La célébrissime crème de marrons Clément Faugier : une spécialité ardéchoise à base de châtaignes… italiennes ?

Bûches aux marrons, marrons glacés, gâteau Mont-Blanc… les agapes de fin d’année mettent régulièrement les châtaignes à l’honneur. Mais, ces douceurs sont loin d’être françaises !
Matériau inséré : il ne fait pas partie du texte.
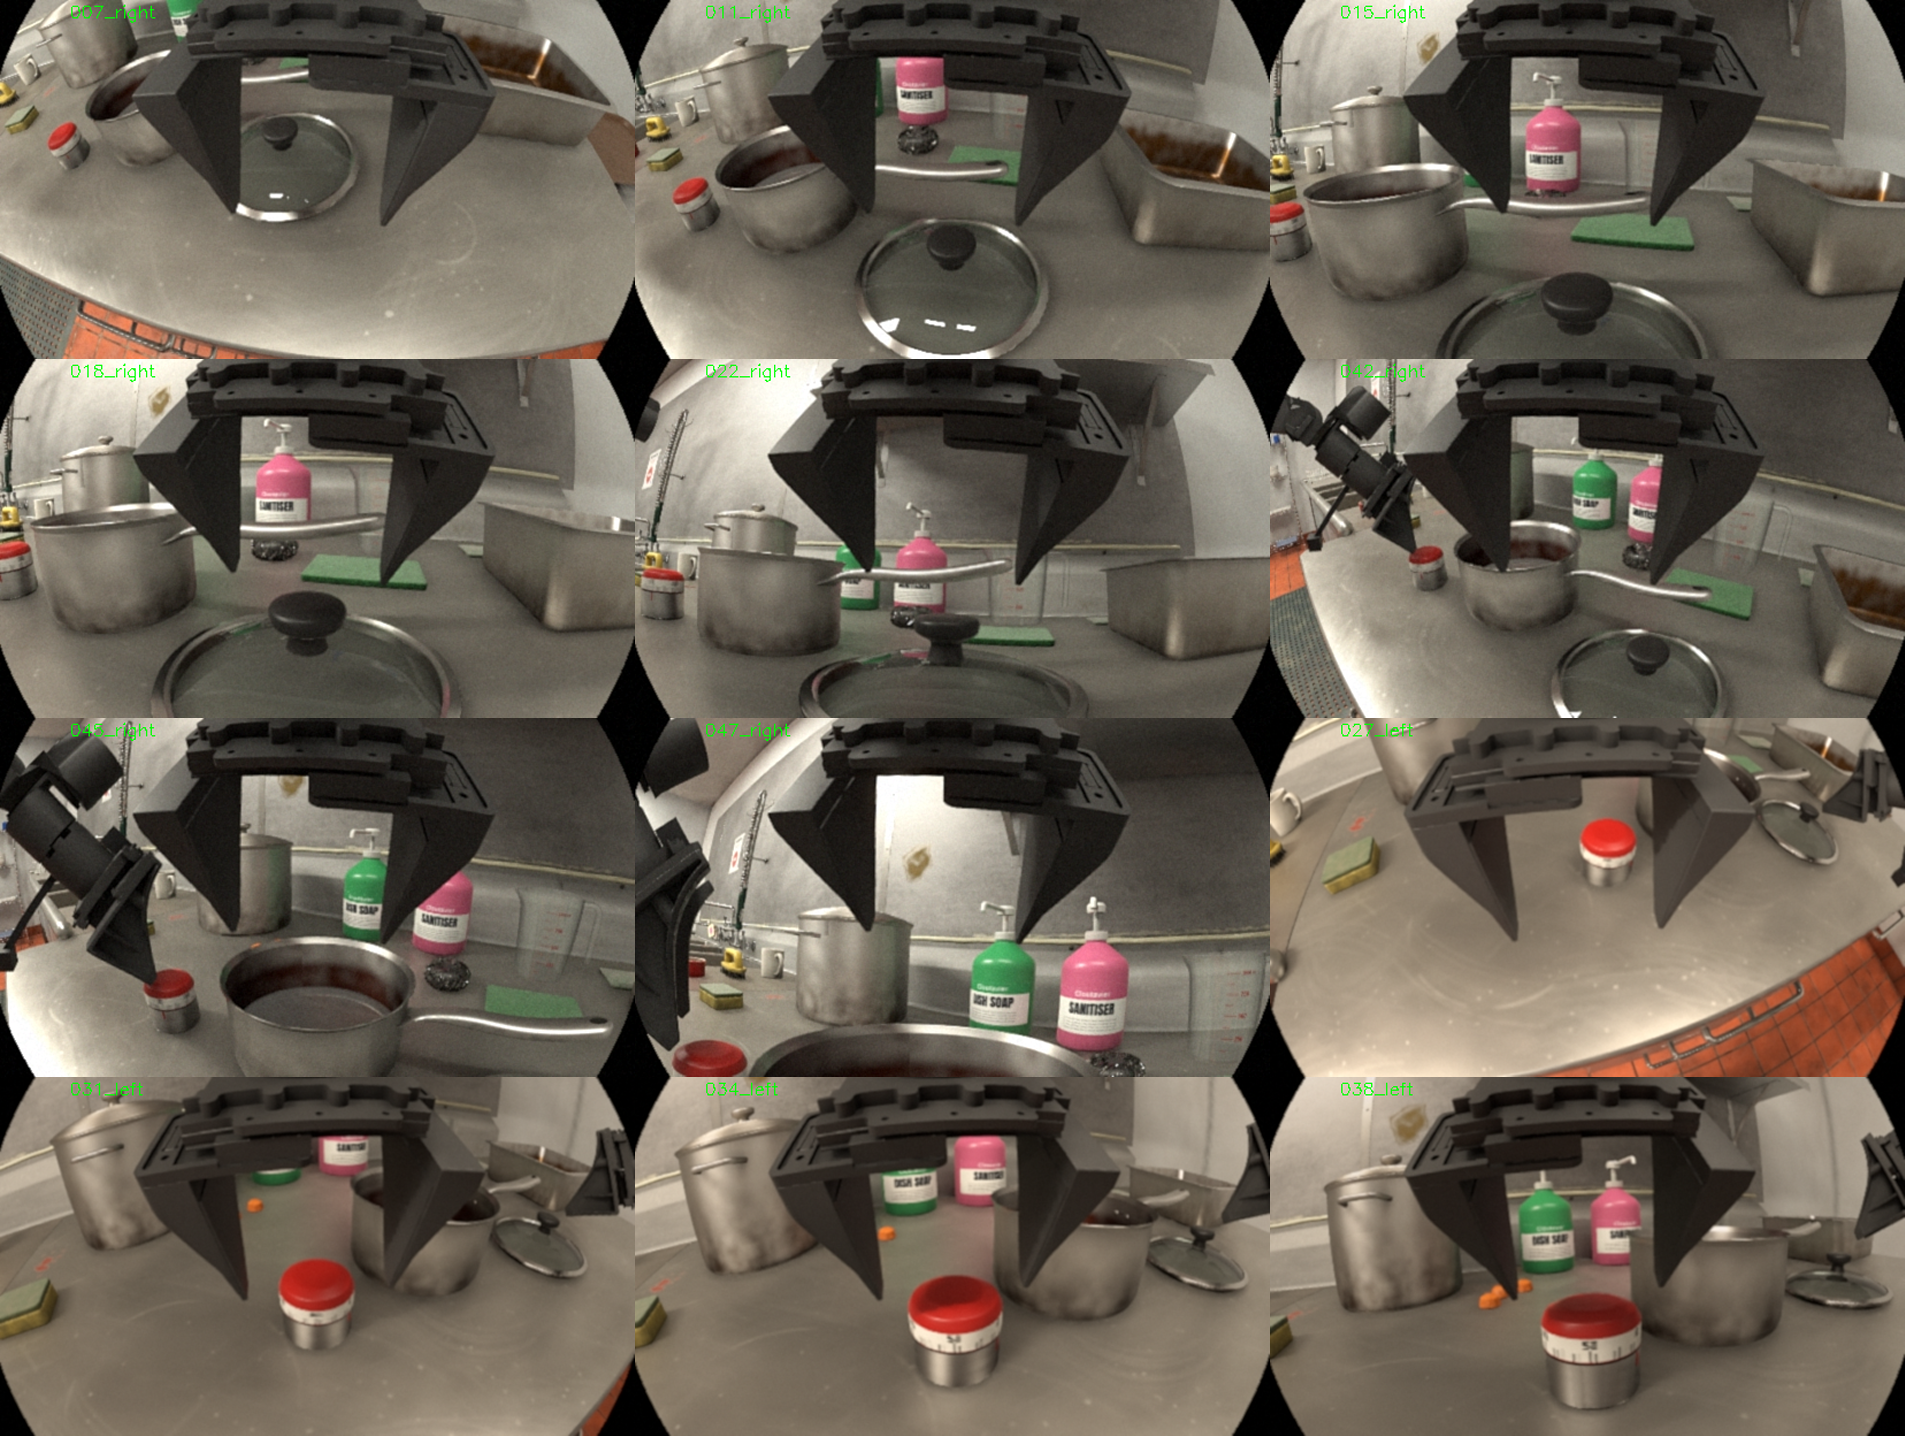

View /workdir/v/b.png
Pour la confection de ces desserts, la plupart des pâtissiers amateurs privilégient la crème de marrons Clément Faugier, une entreprise existant depuis 1882 à Privas, en Ardèche. Aujourd’hui, leader sur le marché grâce à sa recette créée en 1885 pour valoriser les brisures de marrons glacées, la société représente environ 80 % des parts de marché françaises en grandes et moyennes surfaces. Dans certains commerces, cette marque est même la seule disponible.

Symbole de la réussite française, de longévité et de la valorisation du terroir ardéchois, Clément Faugier ne se fournit pourtant qu’en quantité minime en châtaignes locale, voire pas du tout ! Sur les boîtes en conserve, il est pourtant bien écrit en grand « crème de marrons de l’Ardèche » et une deuxième fois en plus petit. Cette pratique pourrait être considérée comme trompeuse pour le consommateur, qui par son acte d’achat, pense soutenir la filière de la châtaigne française.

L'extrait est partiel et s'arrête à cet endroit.